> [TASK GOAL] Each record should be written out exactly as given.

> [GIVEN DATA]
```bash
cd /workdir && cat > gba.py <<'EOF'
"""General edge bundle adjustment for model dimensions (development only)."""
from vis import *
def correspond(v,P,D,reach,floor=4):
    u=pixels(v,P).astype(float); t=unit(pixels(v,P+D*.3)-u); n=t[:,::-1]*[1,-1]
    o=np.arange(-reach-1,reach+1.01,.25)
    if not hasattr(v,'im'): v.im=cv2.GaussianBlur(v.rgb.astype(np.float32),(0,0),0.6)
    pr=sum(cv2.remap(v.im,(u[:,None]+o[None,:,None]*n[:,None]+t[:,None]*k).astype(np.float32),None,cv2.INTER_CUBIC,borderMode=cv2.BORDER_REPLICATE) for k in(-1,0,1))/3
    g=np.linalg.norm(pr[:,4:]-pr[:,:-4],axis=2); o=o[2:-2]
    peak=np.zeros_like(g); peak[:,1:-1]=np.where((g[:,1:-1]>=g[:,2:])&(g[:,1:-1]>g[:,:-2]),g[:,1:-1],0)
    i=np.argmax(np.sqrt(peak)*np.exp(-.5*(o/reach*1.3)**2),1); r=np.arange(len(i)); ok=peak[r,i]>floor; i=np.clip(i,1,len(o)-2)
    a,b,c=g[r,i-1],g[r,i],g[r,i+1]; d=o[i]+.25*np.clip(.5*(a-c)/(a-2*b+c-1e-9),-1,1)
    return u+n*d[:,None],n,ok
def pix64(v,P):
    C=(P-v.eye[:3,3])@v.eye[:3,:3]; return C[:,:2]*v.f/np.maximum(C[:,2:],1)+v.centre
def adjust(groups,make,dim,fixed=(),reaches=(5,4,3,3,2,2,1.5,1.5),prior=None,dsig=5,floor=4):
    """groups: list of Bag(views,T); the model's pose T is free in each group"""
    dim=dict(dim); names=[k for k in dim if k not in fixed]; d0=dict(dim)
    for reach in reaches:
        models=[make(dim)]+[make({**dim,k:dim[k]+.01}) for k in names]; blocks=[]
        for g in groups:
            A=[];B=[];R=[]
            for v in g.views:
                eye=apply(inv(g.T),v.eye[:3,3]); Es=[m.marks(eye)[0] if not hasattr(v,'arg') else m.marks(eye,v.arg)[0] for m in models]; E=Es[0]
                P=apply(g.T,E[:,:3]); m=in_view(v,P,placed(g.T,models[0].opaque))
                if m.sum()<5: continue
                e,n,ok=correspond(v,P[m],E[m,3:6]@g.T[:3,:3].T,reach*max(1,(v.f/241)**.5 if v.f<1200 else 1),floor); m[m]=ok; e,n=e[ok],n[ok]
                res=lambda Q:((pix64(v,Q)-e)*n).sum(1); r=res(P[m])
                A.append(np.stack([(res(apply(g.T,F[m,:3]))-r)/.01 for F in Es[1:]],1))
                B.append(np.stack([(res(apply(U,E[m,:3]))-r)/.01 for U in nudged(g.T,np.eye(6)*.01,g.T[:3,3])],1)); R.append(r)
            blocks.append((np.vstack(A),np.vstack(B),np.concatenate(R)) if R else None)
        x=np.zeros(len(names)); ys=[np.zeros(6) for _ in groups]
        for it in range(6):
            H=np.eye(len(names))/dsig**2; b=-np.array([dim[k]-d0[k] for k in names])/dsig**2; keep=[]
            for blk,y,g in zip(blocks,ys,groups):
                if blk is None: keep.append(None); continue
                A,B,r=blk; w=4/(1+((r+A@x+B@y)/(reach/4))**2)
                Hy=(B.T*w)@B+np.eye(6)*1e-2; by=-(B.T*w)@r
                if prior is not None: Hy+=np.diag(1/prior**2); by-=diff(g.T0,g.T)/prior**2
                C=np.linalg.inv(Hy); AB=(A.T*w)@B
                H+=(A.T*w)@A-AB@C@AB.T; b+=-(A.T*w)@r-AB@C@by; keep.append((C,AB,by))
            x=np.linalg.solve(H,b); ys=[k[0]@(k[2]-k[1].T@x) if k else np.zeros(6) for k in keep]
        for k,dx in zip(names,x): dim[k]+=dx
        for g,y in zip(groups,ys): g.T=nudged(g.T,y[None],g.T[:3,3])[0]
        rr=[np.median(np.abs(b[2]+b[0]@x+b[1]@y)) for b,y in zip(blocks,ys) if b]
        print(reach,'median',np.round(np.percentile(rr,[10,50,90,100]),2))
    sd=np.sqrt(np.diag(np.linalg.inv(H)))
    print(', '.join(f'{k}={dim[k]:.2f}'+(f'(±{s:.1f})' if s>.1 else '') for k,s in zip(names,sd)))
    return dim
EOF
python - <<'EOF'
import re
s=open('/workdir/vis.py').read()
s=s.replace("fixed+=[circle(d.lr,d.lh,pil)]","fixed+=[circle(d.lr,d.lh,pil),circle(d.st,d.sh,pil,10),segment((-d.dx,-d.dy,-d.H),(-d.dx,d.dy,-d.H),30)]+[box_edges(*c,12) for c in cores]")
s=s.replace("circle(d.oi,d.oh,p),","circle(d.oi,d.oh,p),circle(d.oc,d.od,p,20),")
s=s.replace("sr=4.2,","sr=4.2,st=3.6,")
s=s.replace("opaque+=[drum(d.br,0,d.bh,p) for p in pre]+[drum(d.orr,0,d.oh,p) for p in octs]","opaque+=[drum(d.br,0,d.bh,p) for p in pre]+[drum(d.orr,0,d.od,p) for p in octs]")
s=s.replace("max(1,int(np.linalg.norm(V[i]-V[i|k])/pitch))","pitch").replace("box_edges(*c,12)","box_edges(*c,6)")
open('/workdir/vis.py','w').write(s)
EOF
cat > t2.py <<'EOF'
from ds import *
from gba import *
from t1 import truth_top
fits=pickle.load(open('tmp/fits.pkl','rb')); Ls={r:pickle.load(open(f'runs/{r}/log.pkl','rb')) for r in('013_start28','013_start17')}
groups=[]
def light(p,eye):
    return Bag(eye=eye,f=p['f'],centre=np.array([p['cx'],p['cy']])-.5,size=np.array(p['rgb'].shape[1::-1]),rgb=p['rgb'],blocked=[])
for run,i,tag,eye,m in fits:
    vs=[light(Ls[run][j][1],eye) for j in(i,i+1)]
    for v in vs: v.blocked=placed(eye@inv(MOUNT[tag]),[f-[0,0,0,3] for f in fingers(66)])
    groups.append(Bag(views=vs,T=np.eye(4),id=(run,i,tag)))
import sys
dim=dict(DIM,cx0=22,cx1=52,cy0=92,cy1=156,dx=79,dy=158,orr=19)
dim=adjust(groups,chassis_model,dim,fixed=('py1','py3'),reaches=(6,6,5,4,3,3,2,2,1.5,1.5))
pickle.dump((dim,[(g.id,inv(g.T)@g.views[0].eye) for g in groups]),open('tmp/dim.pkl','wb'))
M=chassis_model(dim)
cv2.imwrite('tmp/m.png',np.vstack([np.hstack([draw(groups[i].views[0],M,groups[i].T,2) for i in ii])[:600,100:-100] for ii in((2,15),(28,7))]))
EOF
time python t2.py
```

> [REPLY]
```bash
cd /workdir && cat > gba.py <<'EOF'
"""General edge bundle adjustment for model dimensions (development only)."""
from vis import *
def correspond(v,P,D,reach,floor=4):
    u=pixels(v,P).astype(float); t=unit(pixels(v,P+D*.3)-u); n=t[:,::-1]*[1,-1]
    o=np.arange(-reach-1,reach+1.01,.25)
    if not hasattr(v,'im'): v.im=cv2.GaussianBlur(v.rgb.astype(np.float32),(0,0),0.6)
    pr=sum(cv2.remap(v.im,(u[:,None]+o[None,:,None]*n[:,None]+t[:,None]*k).astype(np.float32),None,cv2.INTER_CUBIC,borderMode=cv2.BORDER_REPLICATE) for k in(-1,0,1))/3
    g=np.linalg.norm(pr[:,4:]-pr[:,:-4],axis=2); o=o[2:-2]
    peak=np.zeros_like(g); peak[:,1:-1]=np.where((g[:,1:-1]>=g[:,2:])&(g[:,1:-1]>g[:,:-2]),g[:,1:-1],0)
    i=np.argmax(np.sqrt(peak)*np.exp(-.5*(o/reach*1.3)**2),1); r=np.arange(len(i)); ok=peak[r,i]>floor; i=np.clip(i,1,len(o)-2)
    a,b,c=g[r,i-1],g[r,i],g[r,i+1]; d=o[i]+.25*np.clip(.5*(a-c)/(a-2*b+c-1e-9),-1,1)
    return u+n*d[:,None],n,ok
def pix64(v,P):
    C=(P-v.eye[:3,3])@v.eye[:3,:3]; return C[:,:2]*v.f/np.maximum(C[:,2:],1)+v.centre
def adjust(groups,make,dim,fixed=(),reaches=(5,4,3,3,2,2,1.5,1.5),prior=None,dsig=5,floor=4):
    """groups: list of Bag(views,T); the model's pose T is free in each group"""
    dim=dict(dim); names=[k for k in dim if k not in fixed]; d0=dict(dim)
    for reach in reaches:
        models=[make(dim)]+[make({**dim,k:dim[k]+.01}) for k in names]; blocks=[]
        for g in groups:
            A=[];B=[];R=[]
            for v in g.views:
                eye=apply(inv(g.T),v.eye[:3,3]); Es=[m.marks(eye)[0] if not hasattr(v,'arg') else m.marks(eye,v.arg)[0] for m in models]; E=Es[0]
                P=apply(g.T,E[:,:3]); m=in_view(v,P,placed(g.T,models[0].opaque))
                if m.sum()<5: continue
                e,n,ok=correspond(v,P[m],E[m,3:6]@g.T[:3,:3].T,reach*max(1,(v.f/241)**.5 if v.f<1200 else 1),floor); m[m]=ok; e,n=e[ok],n[ok]
                res=lambda Q:((pix64(v,Q)-e)*n).sum(1); r=res(P[m])
                A.append(np.stack([(res(apply(g.T,F[m,:3]))-r)/.01 for F in Es[1:]],1))
                B.append(np.stack([(res(apply(U,E[m,:3]))-r)/.01 for U in nudged(g.T,np.eye(6)*.01,g.T[:3,3])],1)); R.append(r)
            blocks.append((np.vstack(A),np.vstack(B),np.concatenate(R)) if R else None)
        x=np.zeros(len(names)); ys=[np.zeros(6) for _ in groups]
        for it in range(6):
            H=np.eye(len(names))/dsig**2; b=-np.array([dim[k]-d0[k] for k in names])/dsig**2; keep=[]
            for blk,y,g in zip(blocks,ys,groups):
                if blk is None: keep.append(None); continue
                A,B,r=blk; w=4/(1+((r+A@x+B@y)/(reach/4))**2)
                Hy=(B.T*w)@B+np.eye(6)*1e-2; by=-(B.T*w)@r
                if prior is not None: Hy+=np.diag(1/prior**2); by-=diff(g.T0,g.T)/prior**2
                C=np.linalg.inv(Hy); AB=(A.T*w)@B
                H+=(A.T*w)@A-AB@C@AB.T; b+=-(A.T*w)@r-AB@C@by; keep.append((C,AB,by))
            x=np.linalg.solve(H,b); ys=[k[0]@(k[2]-k[1].T@x) if k else np.zeros(6) for k in keep]
        for k,dx in zip(names,x): dim[k]+=dx
        for g,y in zip(groups,ys): g.T=nudged(g.T,y[None],g.T[:3,3])[0]
        rr=[np.median(np.abs(b[2]+b[0]@x+b[1]@y)) for b,y in zip(blocks,ys) if b]
        print(reach,'median',np.round(np.percentile(rr,[10,50,90,100]),2))
    sd=np.sqrt(np.diag(np.linalg.inv(H)))
    print(', '.join(f'{k}={dim[k]:.2f}'+(f'(±{s:.1f})' if s>.1 else '') for k,s in zip(names,sd)))
    return dim
EOF
python - <<'EOF'
import re
s=open('/workdir/vis.py').read()
s=s.replace("fixed+=[circle(d.lr,d.lh,pil)]","fixed+=[circle(d.lr,d.lh,pil),circle(d.st,d.sh,pil,10),segment((-d.dx,-d.dy,-d.H),(-d.dx,d.dy,-d.H),30)]+[box_edges(*c,12) for c in cores]")
s=s.replace("circle(d.oi,d.oh,p),","circle(d.oi,d.oh,p),circle(d.oc,d.od,p,20),")
s=s.replace("sr=4.2,","sr=4.2,st=3.6,")
s=s.replace("opaque+=[drum(d.br,0,d.bh,p) for p in pre]+[drum(d.orr,0,d.oh,p) for p in octs]","opaque+=[drum(d.br,0,d.bh,p) for p in pre]+[drum(d.orr,0,d.od,p) for p in octs]")
s=s.replace("max(1,int(np.linalg.norm(V[i]-V[i|k])/pitch))","pitch").replace("box_edges(*c,12)","box_edges(*c,6)")
open('/workdir/vis.py','w').write(s)
EOF
cat > t2.py <<'EOF'
from ds import *
from gba import *
from t1 import truth_top
fits=pickle.load(open('tmp/fits.pkl','rb')); Ls={r:pickle.load(open(f'runs/{r}/log.pkl','rb')) for r in('013_start28','013_start17')}
groups=[]
def light(p,eye):
    return Bag(eye=eye,f=p['f'],centre=np.array([p['cx'],p['cy']])-.5,size=np.array(p['rgb'].shape[1::-1]),rgb=p['rgb'],blocked=[])
for run,i,tag,eye,m in fits:
    vs=[light(Ls[run][j][1],eye) for j in(i,i+1)]
    for v in vs: v.blocked=placed(eye@inv(MOUNT[tag]),[f-[0,0,0,3] for f in fingers(66)])
    groups.append(Bag(views=vs,T=np.eye(4),id=(run,i,tag)))
import sys
dim=dict(DIM,cx0=22,cx1=52,cy0=92,cy1=156,dx=79,dy=158,orr=19)
dim=adjust(groups,chassis_model,dim,fixed=('py1','py3'),reaches=(6,6,5,4,3,3,2,2,1.5,1.5))
pickle.dump((dim,[(g.id,inv(g.T)@g.views[0].eye) for g in groups]),open('tmp/dim.pkl','wb'))
M=chassis_model(dim)
cv2.imwrite('tmp/m.png',np.vstack([np.hstack([draw(groups[i].views[0],M,groups[i].T,2) for i in ii])[:600,100:-100] for ii in((2,15),(28,7))]))
EOF
time python t2.py
```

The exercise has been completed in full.